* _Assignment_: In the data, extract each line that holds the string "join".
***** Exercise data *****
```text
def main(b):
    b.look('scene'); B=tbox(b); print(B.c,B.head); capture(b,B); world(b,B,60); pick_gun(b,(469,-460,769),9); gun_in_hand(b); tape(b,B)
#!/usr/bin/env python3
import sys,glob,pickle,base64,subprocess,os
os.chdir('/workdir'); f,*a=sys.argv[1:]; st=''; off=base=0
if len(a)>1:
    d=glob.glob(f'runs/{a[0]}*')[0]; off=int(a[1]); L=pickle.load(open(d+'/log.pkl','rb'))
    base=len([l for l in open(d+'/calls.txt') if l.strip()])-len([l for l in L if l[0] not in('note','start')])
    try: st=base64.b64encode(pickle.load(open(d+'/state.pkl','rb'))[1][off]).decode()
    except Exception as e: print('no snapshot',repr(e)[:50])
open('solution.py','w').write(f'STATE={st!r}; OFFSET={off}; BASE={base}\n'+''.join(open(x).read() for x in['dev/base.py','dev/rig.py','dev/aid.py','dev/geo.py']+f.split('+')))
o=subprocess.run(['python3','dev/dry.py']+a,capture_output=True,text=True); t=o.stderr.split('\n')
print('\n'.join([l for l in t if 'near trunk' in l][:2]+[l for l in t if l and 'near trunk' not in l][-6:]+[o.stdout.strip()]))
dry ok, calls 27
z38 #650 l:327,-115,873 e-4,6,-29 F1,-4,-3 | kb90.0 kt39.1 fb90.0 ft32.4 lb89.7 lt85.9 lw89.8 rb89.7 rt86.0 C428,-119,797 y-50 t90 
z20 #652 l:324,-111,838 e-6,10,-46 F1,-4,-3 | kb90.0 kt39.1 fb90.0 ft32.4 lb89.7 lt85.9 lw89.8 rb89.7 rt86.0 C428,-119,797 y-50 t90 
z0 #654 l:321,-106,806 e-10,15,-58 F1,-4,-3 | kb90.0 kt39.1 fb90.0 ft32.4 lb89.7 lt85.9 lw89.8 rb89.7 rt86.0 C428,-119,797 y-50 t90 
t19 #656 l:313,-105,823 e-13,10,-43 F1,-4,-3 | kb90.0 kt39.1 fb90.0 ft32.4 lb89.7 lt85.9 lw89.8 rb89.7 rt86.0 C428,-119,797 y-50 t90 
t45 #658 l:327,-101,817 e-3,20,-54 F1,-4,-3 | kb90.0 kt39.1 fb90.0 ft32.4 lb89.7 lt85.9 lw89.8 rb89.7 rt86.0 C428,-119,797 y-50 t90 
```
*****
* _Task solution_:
open('solution.py','w').write(f'STATE={st!r}; OFFSET={off}; BASE={base}\n'+''.join(open(x).read() for x in['dev/base.py','dev/rig.py','dev/aid.py','dev/geo.py']+f.split('+')))
print('\n'.join([l for l in t if 'near trunk' in l][:2]+[l for l in t if l and 'near trunk' not in l][-6:]+[o.stdout.strip()]))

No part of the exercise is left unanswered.